Understanding Your Dogs Temperament and Nature

The Resource for Everything About Dogs

Understanding Your Dogs Temperament and Nature

by Chan Kum Chee

It’s a well-known fact that dogs have descended from wolves but began domestic living with humans for more than 5,000 years ago. As a result, a dog’s nature and personality has as much to do with his environment as it does his breed.

By understanding why your dog’s temperament and nature can go a long way towards understanding why your dog does what he does, when he does it.

However, some general traits still stand out regardless of the dog’s breeds and environment.

Dogs are Predators

Dogs are said to be a better predator as they process acute hearing, wide range of vision and strong sense of smell.

With their acute hearing and head muscles that allow precise orientation of their ears, dogs can pick up a range of sounds and locate the source quickly and with high accuracy.

Also his field of vision is higher than that of humans. It is estimated that a dog's field view can be from 180-270 degrees, while in comparison, a human's vision range is only 100-150 degrees. This allow them to track events better and hence a better predator.

A dog's sense of smell is believed to have 25 times as many scent-receptor cells or being able to sense concentrations 100 million times smaller than humans.

Golden Retrievers, for example, can smell gophers through two feet of packed snow and a foot of frozen earth. And, they'll dig through it to get to the gopher. That's predatory behavior.

Dogs are Social Animals

As much as we acknowledge our dogs to be highly social in nature, very often this is being ignored. We find dog owners often lock a lone dog away in a garage or a crate or on a rope in the yard for long periods. This isolation from contact with humans and even other animals invariably leads to fear and/or aggression and other forms of maladjustment. Dogs need companionship in order to develop healthy behavior.

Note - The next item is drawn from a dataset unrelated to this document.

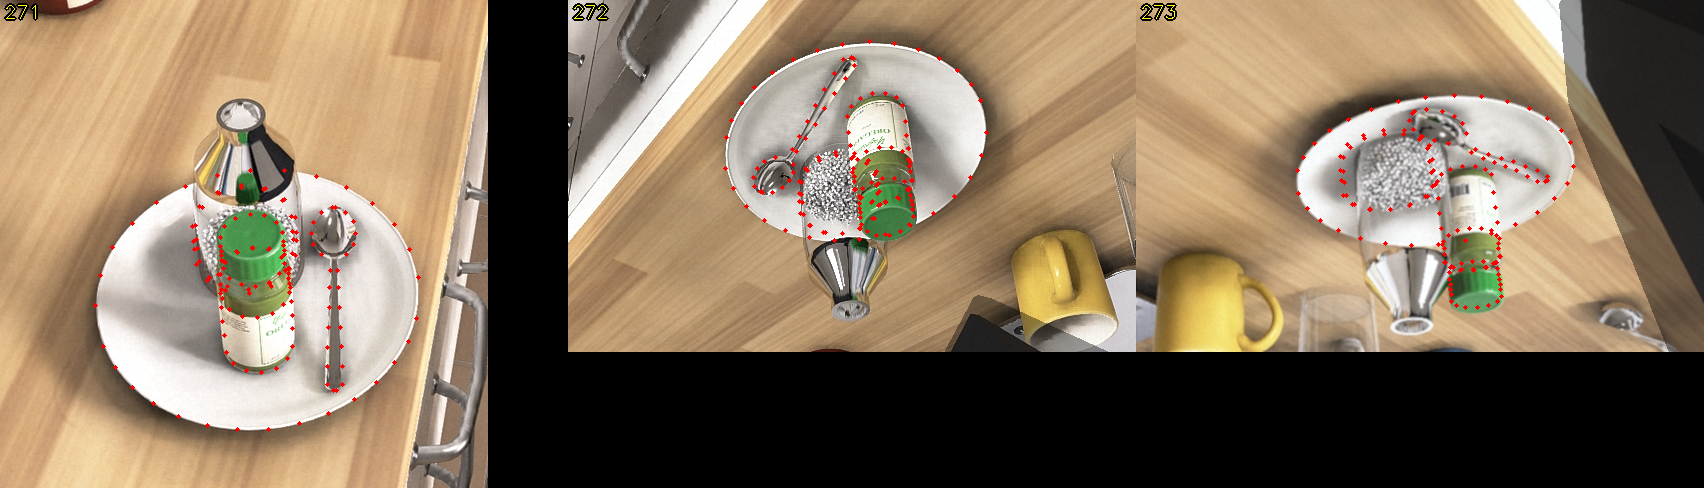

Isolating a dog for brief periods for purpose of training and behavior adjustment can be useful. Fear of expulsion from the pack can put overly assertive, alpha-status seeking dogs into alignment with the trainer's goals. In any human-dog pair, the human must be the alpha (leader). Otherwise, the consequences might be property destruction, human frustration and unsafe conditions for people (both adults and children) and dogs.

But excessive time devoid of social interaction with another dog, the human, or even a friendly cat can harm a dog's psychology and can lead to unwanted behavior.

Dogs are Exploratory

Dogs are like two-year-old humans, which learn by exploring their environment and may even engage in destructive behavior. Dogs are no respecters of property. Training and an appropriately selected set of objects and suitable area can channel that behavior into something acceptable to humans and healthy for the dog.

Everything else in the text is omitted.